Weather had only improved a little as we set out again. This would be our last ditch effort, otherwise it would be cooking up a chicken from the local store instead. (We had already filmed a segment Monday shopping for a chicken as a contingency!). Luck was with us, and barely 10 k out of Wingellina we spotted two Bush Turkey take off on our left and sail off into the bush. The hunt was on!! We back tracked a little before going off road and skirted in a wide arc through virgin bush toward where Stuart expected them to have landed. Sure enough he spotted them in open spinifex country. these beautiful speckled tawny birds stand quite tall. I know my eyesight is not the greatest, but I had not a clue where the birds actually were as Stuart aimed out of the car window after we pulled up, resting the barrel on the rear view mirror. One shot and a bird down from easily 150 – 200 metres as its partner took frantically to the skies again. What a shot – amazing!! After picking up the beautiful very dead bird, we set off for the other one, but was unable to find it. At least we had one for the pot! A triumphant return home.

Day 7

Travelled with the big truck which carries the cooking bench and all equipment, fridge, generator etc. with the two troopies full of crew, cameras and lighting back 15 mins. past Blackstone to “Singing Rocks”, a sacred sight, where we set up the Desert Kitchen bench in a fabulous setting, with some artworks on the rocks behind us. The rocks there are very high in iron ore & nickel (I think) and they are amazing, a beautiful colour and sound just like metal when you throw one on to another.!! Finally got into the filming after hours of set up time – framing the shots and pans, focus, lighting, white balance checks, sound checks etc.etc., quite a job for Phil with 5 different cameras & three lapel mikes to think about. Firstly I got Nara (our Aboriginal host of the series) and Magdalena (local cultural advisor) into the vegetable prep while I plucked and gutted the turkey, which I found easier than plucking wild duck actually, because I think of the much larger feathers. Was amazed to find a huge rock hard lump in the guts, as big as my fist, which I found was the stomach, full of stones, I guess to grind down the seeds/foods etc. Next we filmed the braising of the duck in the orange lemon myrtle sauce, recipe attached.
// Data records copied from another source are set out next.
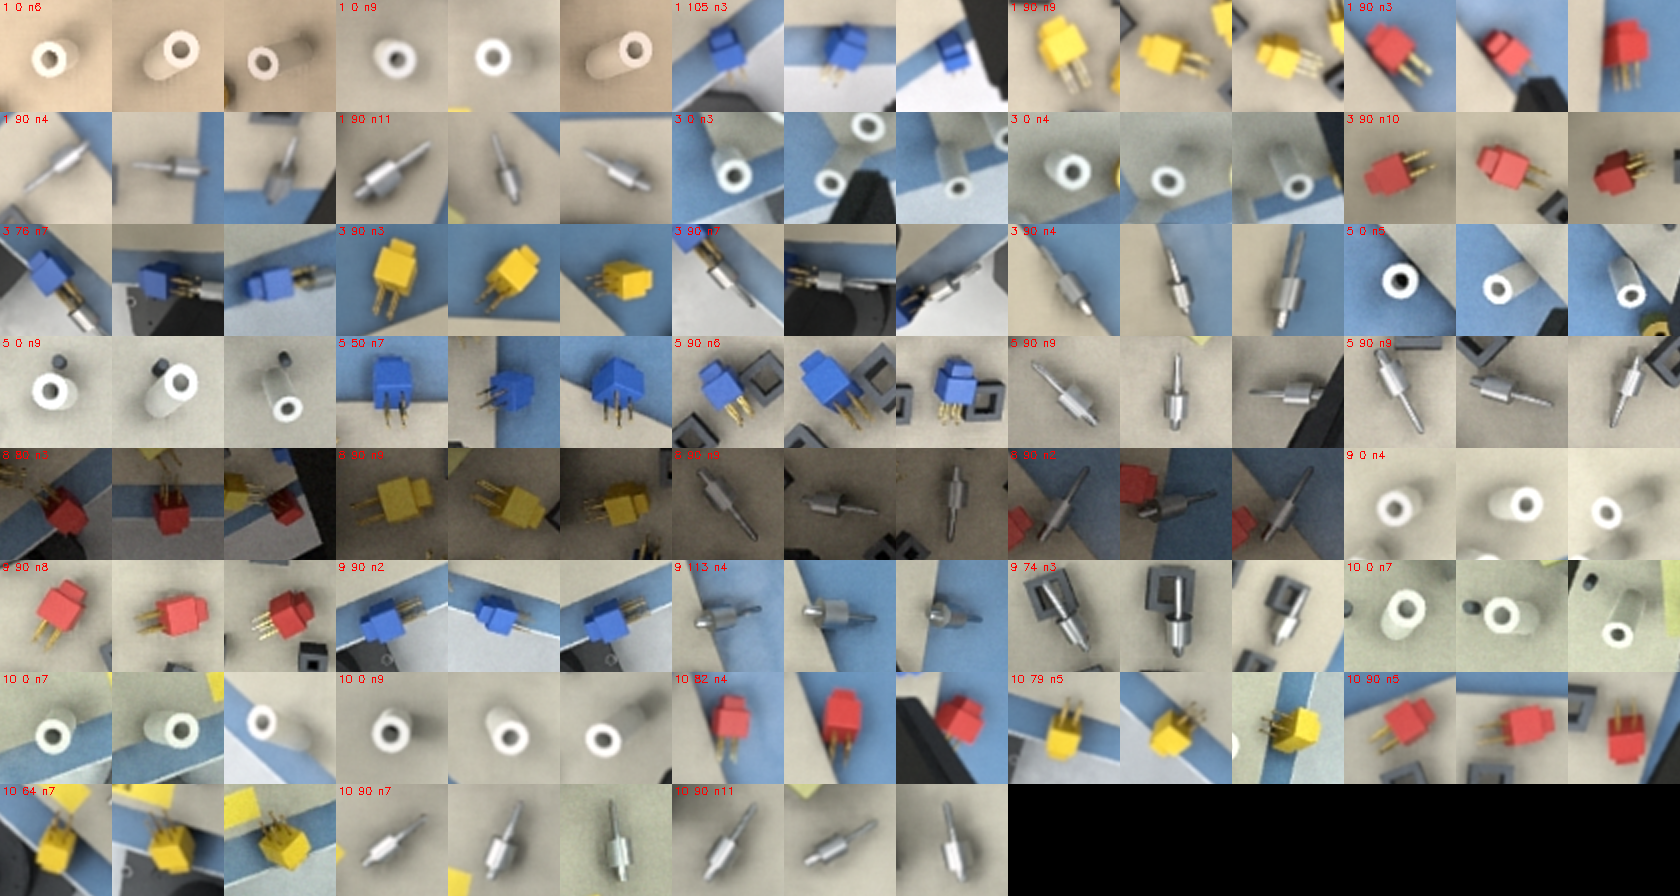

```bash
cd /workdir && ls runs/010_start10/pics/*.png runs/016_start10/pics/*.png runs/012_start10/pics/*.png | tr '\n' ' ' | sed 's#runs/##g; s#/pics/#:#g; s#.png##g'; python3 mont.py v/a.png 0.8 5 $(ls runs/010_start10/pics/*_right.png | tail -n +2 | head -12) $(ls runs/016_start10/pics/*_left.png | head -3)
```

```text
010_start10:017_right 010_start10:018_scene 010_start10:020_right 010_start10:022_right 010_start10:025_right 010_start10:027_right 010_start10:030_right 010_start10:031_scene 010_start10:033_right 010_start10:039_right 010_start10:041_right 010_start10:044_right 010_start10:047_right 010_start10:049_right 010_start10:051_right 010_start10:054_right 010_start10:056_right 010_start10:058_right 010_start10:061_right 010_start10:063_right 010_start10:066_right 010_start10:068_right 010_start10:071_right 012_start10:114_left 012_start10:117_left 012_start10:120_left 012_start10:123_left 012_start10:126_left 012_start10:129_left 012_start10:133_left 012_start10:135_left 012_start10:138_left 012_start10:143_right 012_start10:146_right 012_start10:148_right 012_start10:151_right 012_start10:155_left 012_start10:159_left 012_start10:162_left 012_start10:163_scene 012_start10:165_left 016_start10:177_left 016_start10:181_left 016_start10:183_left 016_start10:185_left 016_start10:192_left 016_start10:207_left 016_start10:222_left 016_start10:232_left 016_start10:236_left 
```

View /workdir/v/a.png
As a side dish, we did a combination of 2 min. noodles (sold in all the outback stores) and grated potato, a bit like a Rosti. By the time the turkey was actually tender is was completely dark, and after a complete rework of the lighting etc. we shot the closing scene. Everyone loved the dish, the flavour of the bird a very rich gamey taste was complimented by the fruity spicy glaze. After a difficult pack up in the dark hauling equipment over very rocky ground, it was 11.00pm before we finally got back into Wingellina – end of the first episode!!! In all, a huge effort from many people and loads of travel to get probably 15 mins of TV, and that’s without any post editing, graphics, animation etc., all to be done later at NG, after my return home.